Потом обязательно пили чай. Как после гулянки весело выкатывались к парапету набережной, к вечернему закату.

Рыбаки удилищами доставали небо, но вынимали из реки почему-то только мелкую рыбёшку. От заката к опущенным лицам кружковцев прибегали по воде большие вспыхивающие ежи. Хорошее было время.

Вздохнув, Табашников выключал компьютер. Как всегда после пустого утра, чтобы как-то взбодрить себя, шёл покопаться в огороде. Однако первый вертолёт уже летел. И будто хлопал себя по животу. И как-то очень уж сыто. Вроде весёлого, наевшегося телевизионного пузача. Когда тот перед обедом закинул в себя таблетку мезима.

– Семёныч, смотри! – сразу закричал сосед с огорода на отшибе: – Он объелся сегодня. На твою пенсию. Семёныч! Хлопает по пузу, благодарит!

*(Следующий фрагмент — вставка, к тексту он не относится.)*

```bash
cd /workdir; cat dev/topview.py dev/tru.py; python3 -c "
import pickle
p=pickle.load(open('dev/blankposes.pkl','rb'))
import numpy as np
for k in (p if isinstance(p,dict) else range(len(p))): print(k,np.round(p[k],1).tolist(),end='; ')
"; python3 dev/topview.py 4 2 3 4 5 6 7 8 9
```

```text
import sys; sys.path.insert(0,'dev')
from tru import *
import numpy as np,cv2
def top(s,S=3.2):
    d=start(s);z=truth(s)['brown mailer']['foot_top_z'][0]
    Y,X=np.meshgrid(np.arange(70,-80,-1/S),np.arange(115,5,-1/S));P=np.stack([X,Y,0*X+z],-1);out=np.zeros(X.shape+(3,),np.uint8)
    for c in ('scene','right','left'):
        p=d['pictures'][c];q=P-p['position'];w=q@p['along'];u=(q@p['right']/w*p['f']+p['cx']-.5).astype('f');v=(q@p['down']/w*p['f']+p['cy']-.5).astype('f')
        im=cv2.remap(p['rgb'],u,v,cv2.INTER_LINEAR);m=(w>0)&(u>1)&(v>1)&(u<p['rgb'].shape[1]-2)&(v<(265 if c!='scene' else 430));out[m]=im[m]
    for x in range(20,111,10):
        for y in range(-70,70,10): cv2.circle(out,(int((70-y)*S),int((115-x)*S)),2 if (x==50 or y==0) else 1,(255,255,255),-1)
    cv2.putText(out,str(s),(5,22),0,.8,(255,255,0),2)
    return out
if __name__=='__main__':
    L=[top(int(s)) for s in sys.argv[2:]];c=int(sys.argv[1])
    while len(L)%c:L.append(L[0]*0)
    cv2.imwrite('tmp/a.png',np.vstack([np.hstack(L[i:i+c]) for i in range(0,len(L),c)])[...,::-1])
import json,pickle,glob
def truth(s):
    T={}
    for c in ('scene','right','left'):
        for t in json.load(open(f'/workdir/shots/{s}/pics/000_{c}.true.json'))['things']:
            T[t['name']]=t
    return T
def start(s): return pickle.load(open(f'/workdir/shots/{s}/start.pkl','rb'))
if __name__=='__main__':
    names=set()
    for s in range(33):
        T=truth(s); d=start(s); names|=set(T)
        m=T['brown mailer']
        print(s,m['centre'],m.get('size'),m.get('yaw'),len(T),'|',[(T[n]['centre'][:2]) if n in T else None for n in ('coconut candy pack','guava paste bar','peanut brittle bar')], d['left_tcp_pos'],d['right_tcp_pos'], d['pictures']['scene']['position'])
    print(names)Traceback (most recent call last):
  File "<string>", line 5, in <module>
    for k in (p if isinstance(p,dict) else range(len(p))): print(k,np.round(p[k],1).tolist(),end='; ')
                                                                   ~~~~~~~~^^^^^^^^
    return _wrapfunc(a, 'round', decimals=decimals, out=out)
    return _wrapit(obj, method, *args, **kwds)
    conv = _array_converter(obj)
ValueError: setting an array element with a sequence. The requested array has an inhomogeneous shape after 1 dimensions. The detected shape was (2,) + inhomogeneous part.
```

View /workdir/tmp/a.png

Подмывало раскрыть соседу глаза. Сказать, что ему, Табашникову, вряд ли придётся кормить тут российские военные вертолёты. А заодно и самолёты. Что пенсии у него российской нет, и вряд ли будет. Что через год, а может быть, и раньше, когда деньги у него кончатся, ему придётся собирать манатки и катить обратно, в Казахстан, где его, Табашникова, только и ждут. Где ему сразу восстановят пенсию. Чтобы он, не теряя ни дня, поскорей начал кормить вертолёты военные. Только теперь казахстанские.

Однако сосед, походило, твёрдо считал, что пенсия у Семёныча есть. Что кормит он, подлец, вертолёты и самолёты. Что переехал он сюда из Краснодара. Почти местный… То ли видел, что маршрутка останавливалась у дома и Семёныч отправлялся в ней три раза в Краснодар. То ли какая-то сорока эту дурость на хвосте принесла (хотя какие тут ещё местные сороки для Семёныча), – сам Семёныч его не разуверял, всё стеснялся.

Агеева сосед Иван почему-то тоже поначалу воспринял вверх ногами. Посчитал большим начальником. Когда видел во дворе у Семёныча – прятался и выглядывал. Спрашивал у Семёныча, оглядываясь:

– Инспектор ушёл?

– Какой инспектор?

– Ну вот только что был. У тебя. Лез во все дыры.

– А-а, – прятал улыбку Табашников. – Ушёл, ушёл.

– Строгий, гад. – Подбородок у Ивана подрагивал. Походил на выпуклый динамо-фонарь. До самых губ зарос желтой махоркой. У Ивана был курятник, крольчатник, два павлина и голуби летали. Не считая большого тучного огорода. И всё это, походило, не взято на карандаш. Инспектором. Который вверх ногами. Ну шастает который. У Семёныча.

Если с Иваном Табашников давно переговаривался по утрам, то женские головы за забором с вьюном познакомиться с новым соседом почему-то не стремились. Хотя Табашников вроде был мужчиной. Ещё не старым. На его призывное, громкое «здравствуйте» – на улице, у дома – только бурчали что-то под нос и проходили. Чтобы скрыться за забором. И ходить там опять. как в закрытом своём государстве.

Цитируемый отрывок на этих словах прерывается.